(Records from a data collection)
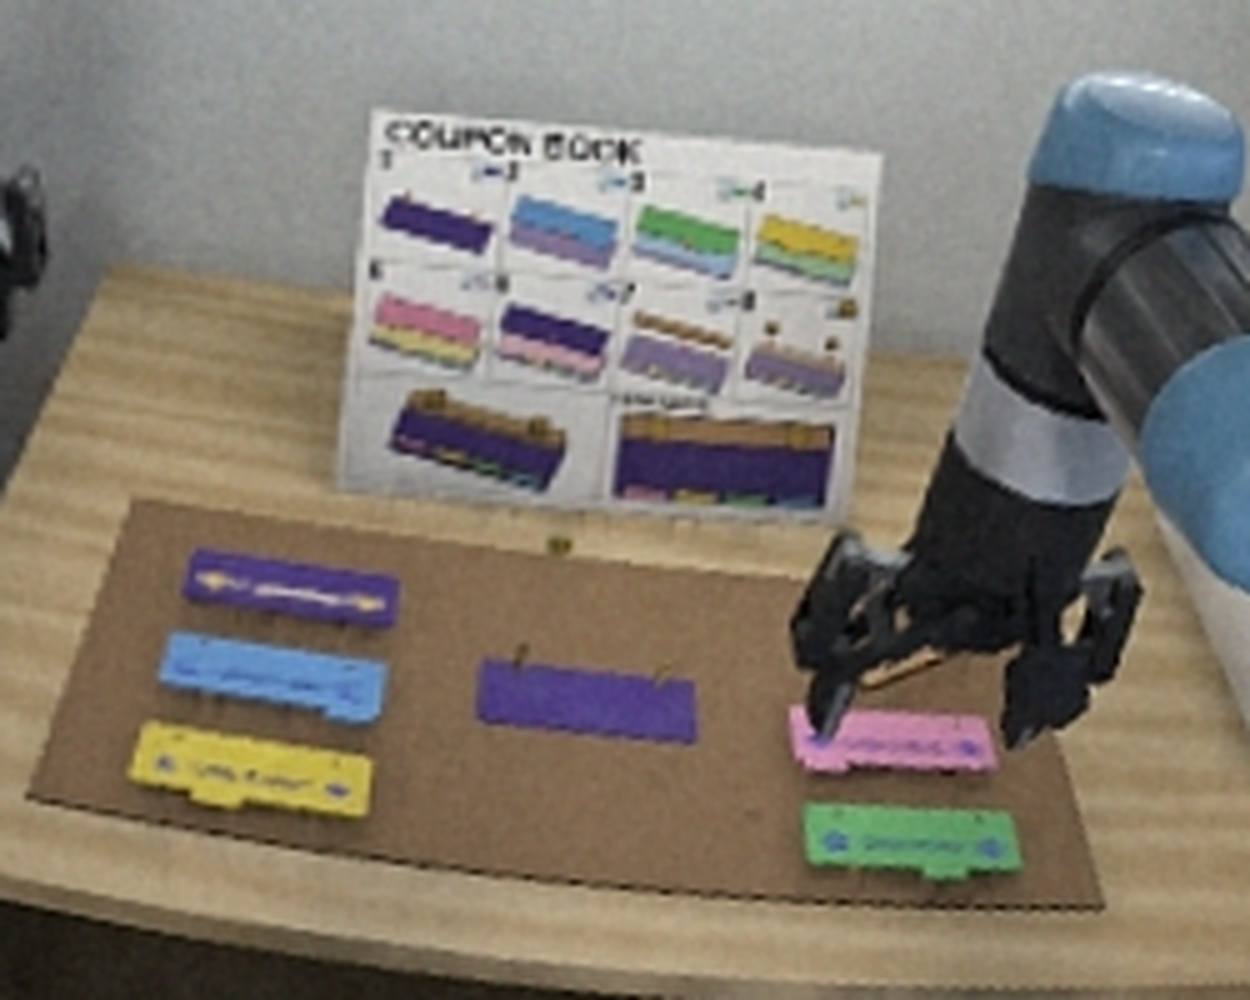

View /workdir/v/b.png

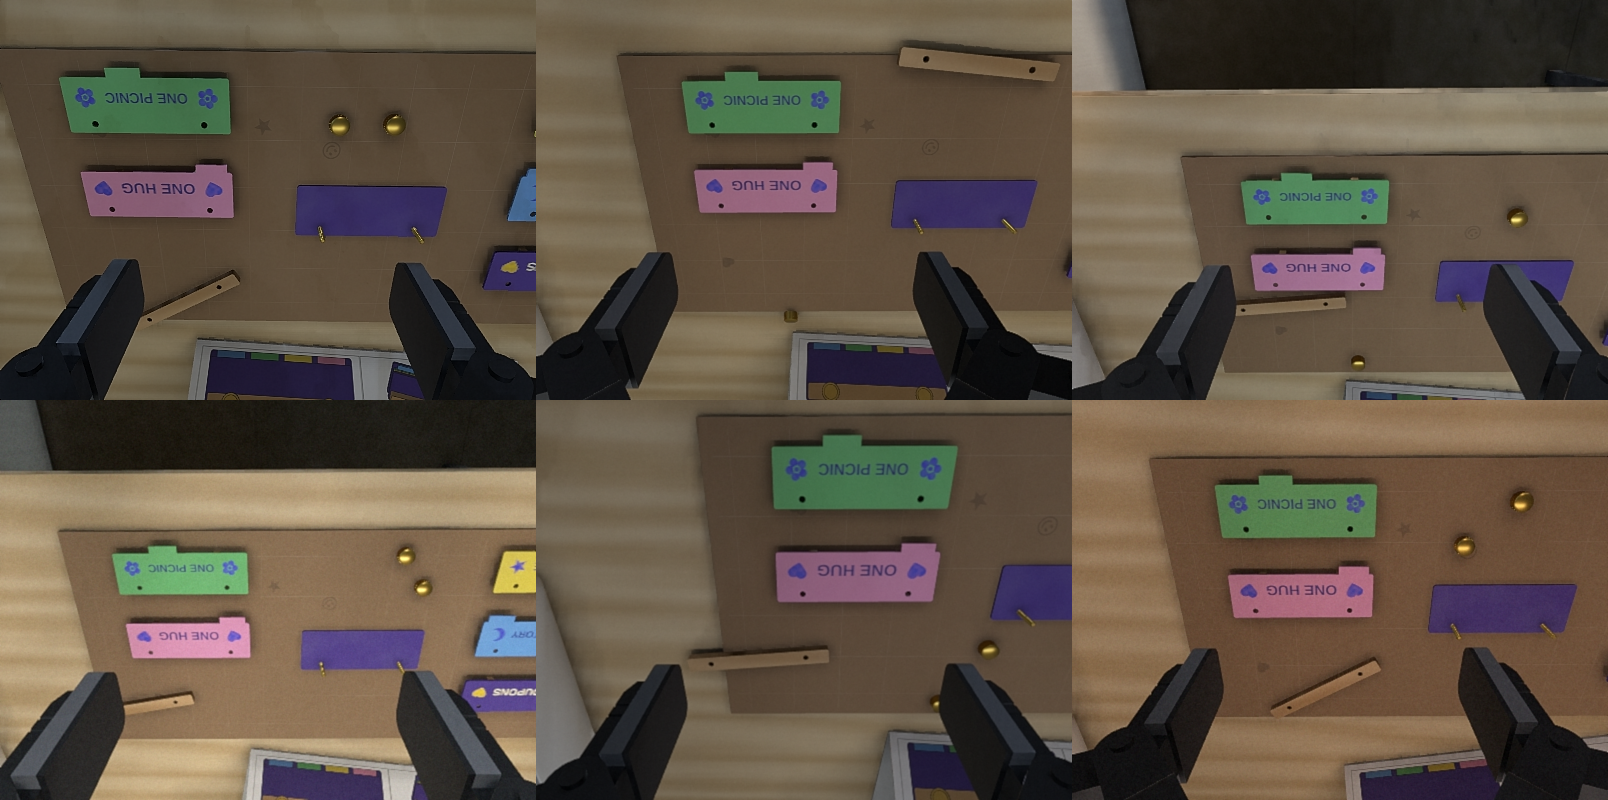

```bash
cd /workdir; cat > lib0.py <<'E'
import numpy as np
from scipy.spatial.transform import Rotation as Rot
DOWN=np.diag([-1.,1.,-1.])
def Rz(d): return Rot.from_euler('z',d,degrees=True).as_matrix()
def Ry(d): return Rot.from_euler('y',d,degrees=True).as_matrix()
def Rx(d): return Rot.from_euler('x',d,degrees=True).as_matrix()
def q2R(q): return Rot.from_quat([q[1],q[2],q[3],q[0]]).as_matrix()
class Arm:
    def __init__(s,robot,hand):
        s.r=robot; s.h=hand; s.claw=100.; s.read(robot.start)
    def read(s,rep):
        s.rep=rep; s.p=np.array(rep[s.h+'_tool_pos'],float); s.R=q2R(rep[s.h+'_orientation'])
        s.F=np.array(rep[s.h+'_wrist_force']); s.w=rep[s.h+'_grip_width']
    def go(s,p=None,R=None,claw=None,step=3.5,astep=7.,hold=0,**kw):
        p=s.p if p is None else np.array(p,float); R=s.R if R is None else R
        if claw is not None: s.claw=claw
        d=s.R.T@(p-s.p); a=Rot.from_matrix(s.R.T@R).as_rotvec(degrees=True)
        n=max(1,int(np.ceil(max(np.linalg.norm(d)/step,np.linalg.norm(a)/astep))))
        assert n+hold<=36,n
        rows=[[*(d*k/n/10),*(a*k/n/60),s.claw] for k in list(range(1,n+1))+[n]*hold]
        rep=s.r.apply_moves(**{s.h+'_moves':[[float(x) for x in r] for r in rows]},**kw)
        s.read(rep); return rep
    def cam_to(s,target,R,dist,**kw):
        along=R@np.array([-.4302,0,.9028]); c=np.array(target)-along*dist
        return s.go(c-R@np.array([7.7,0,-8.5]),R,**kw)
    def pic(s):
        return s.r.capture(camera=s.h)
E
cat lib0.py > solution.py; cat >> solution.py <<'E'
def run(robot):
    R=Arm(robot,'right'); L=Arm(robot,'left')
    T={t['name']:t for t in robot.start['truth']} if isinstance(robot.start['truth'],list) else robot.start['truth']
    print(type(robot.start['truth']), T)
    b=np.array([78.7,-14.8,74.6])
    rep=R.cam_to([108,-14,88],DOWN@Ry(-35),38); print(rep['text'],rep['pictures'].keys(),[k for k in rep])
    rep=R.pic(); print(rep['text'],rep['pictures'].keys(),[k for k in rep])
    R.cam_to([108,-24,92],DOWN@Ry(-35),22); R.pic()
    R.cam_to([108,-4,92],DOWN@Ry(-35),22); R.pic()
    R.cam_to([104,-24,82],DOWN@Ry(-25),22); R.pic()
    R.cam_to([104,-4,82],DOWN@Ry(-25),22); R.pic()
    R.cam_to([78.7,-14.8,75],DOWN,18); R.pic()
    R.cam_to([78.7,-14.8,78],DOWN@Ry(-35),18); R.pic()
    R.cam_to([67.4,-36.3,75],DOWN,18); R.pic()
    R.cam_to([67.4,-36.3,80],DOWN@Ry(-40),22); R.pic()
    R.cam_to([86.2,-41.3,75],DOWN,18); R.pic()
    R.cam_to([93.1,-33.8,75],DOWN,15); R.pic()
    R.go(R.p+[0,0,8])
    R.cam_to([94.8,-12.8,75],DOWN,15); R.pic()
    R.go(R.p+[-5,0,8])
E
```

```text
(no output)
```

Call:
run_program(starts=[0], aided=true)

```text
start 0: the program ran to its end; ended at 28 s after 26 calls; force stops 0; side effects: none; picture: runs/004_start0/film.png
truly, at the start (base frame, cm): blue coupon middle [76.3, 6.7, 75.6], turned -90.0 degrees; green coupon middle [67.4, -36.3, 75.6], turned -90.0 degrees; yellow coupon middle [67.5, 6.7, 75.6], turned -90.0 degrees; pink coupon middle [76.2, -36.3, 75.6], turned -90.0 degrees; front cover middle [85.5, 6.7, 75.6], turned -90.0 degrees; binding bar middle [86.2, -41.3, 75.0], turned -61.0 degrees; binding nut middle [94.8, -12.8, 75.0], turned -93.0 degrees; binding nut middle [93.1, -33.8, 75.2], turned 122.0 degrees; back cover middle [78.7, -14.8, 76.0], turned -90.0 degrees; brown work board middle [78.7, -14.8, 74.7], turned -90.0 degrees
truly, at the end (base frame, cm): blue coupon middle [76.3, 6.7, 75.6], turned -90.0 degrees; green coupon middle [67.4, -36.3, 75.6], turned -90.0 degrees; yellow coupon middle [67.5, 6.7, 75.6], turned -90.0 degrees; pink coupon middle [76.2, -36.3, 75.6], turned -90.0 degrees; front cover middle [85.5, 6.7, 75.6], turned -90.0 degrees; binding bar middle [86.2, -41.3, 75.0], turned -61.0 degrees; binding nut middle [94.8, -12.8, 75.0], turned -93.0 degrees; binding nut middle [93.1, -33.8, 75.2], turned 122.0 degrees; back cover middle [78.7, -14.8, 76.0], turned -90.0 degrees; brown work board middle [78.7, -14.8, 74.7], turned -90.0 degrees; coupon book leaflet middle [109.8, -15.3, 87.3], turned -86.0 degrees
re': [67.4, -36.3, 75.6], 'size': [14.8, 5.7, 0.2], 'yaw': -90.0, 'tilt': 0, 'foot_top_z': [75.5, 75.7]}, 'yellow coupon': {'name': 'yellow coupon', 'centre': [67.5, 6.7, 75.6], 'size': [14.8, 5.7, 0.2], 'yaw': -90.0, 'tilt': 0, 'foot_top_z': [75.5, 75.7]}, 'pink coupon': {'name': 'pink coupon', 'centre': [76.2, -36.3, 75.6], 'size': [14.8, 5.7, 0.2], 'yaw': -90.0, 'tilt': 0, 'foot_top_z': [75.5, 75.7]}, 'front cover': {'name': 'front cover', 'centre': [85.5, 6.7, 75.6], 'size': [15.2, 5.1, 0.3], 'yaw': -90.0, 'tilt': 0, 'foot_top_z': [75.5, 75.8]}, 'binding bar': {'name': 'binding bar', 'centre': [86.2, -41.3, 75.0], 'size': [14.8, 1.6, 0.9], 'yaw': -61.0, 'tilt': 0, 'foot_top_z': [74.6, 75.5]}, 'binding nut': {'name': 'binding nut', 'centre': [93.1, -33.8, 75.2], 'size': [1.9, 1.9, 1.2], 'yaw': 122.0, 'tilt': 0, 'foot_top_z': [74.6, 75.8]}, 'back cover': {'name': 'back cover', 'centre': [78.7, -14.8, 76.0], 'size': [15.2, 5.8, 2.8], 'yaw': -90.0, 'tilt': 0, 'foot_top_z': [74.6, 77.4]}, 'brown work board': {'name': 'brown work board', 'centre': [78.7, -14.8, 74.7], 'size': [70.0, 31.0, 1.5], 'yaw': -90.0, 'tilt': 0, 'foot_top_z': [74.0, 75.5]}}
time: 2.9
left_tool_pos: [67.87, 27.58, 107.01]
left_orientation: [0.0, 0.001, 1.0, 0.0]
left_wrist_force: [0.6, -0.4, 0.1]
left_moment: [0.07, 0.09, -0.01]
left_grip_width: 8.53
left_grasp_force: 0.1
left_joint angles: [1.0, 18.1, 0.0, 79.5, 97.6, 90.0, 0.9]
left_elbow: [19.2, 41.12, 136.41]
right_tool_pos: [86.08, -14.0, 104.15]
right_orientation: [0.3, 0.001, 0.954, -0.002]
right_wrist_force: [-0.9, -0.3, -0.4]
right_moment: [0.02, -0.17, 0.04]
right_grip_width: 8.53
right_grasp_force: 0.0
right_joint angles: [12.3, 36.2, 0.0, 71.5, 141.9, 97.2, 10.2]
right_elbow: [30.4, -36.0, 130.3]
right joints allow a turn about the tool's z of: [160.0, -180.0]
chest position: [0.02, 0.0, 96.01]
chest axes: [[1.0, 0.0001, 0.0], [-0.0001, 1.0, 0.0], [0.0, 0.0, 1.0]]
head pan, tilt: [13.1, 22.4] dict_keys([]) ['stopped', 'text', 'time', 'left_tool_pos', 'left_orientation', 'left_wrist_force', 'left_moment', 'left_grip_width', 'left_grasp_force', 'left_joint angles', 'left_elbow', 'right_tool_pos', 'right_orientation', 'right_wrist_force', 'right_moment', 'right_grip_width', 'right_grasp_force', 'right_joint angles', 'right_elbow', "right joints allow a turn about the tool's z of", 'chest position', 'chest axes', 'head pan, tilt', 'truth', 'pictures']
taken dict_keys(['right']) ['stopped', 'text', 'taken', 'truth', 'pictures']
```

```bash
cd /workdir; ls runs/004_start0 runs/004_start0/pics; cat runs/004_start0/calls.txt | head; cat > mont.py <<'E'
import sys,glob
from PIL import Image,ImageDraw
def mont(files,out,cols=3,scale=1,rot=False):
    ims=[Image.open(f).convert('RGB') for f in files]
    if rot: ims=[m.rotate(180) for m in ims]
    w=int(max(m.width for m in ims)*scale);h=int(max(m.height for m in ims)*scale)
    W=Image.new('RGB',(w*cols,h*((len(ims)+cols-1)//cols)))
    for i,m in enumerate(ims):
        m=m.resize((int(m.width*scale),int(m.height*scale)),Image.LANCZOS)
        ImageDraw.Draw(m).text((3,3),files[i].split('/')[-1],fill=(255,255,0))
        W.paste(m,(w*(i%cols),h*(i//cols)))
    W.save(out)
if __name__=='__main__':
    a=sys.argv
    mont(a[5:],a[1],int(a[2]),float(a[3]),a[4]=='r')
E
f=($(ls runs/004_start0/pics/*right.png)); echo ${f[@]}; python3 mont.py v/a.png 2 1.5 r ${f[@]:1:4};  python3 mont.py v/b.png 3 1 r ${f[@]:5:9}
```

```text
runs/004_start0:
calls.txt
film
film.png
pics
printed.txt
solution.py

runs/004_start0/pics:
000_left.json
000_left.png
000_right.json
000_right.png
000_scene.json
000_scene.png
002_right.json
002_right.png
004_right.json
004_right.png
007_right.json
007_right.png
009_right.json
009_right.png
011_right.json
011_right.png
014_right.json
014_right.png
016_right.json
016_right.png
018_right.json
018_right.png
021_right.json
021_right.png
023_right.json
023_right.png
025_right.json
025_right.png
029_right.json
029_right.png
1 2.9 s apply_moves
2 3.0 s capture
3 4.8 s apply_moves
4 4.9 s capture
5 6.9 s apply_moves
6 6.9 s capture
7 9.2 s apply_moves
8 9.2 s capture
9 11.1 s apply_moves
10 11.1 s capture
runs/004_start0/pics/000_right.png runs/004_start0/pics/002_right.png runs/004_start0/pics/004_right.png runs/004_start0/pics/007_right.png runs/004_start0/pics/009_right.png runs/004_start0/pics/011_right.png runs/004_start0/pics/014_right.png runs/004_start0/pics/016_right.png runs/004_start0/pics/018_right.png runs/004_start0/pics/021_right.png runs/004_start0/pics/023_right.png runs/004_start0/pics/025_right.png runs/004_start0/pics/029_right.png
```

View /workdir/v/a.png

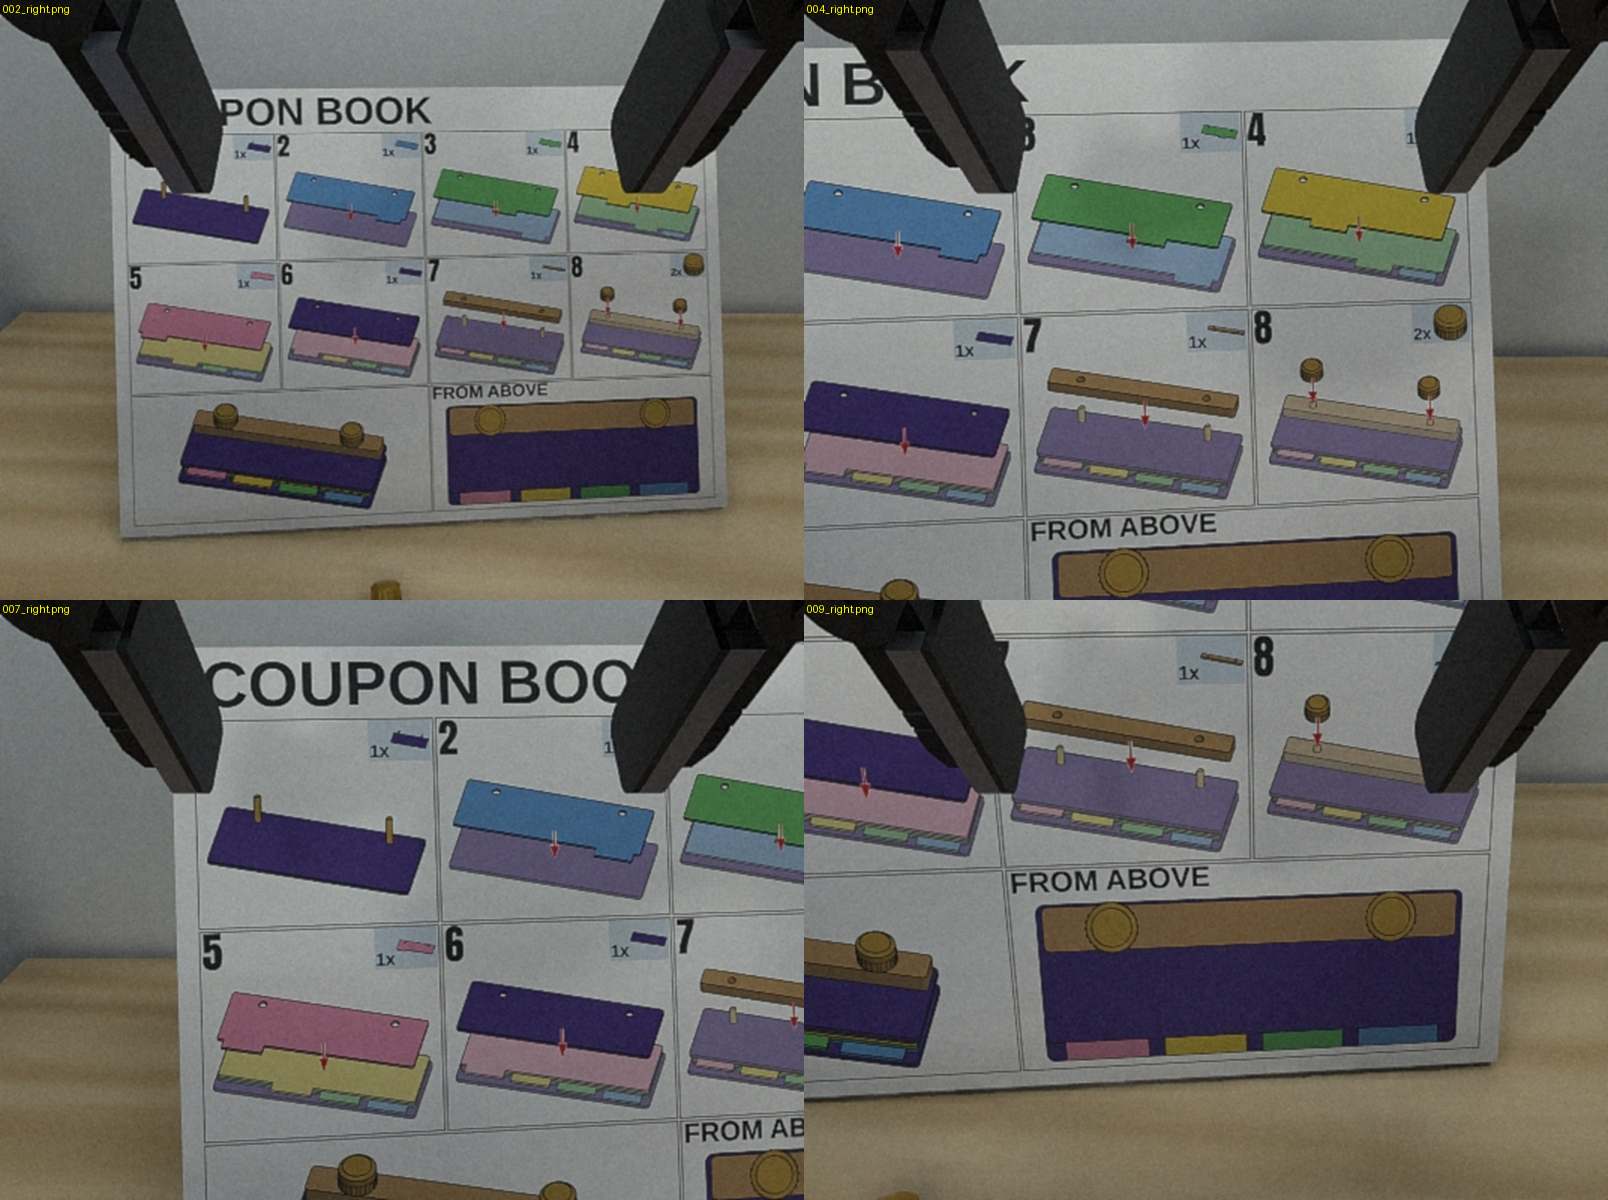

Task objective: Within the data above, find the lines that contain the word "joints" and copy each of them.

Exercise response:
right joints allow a turn about the tool's z of: [160.0, -180.0]
head pan, tilt: [13.1, 22.4] dict_keys([]) ['stopped', 'text', 'time', 'left_tool_pos', 'left_orientation', 'left_wrist_force', 'left_moment', 'left_grip_width', 'left_grasp_force', 'left_joint angles', 'left_elbow', 'right_tool_pos', 'right_orientation', 'right_wrist_force', 'right_moment', 'right_grip_width', 'right_grasp_force', 'right_joint angles', 'right_elbow', "right joints allow a turn about the tool's z of", 'chest position', 'chest axes', 'head pan, tilt', 'truth', 'pictures']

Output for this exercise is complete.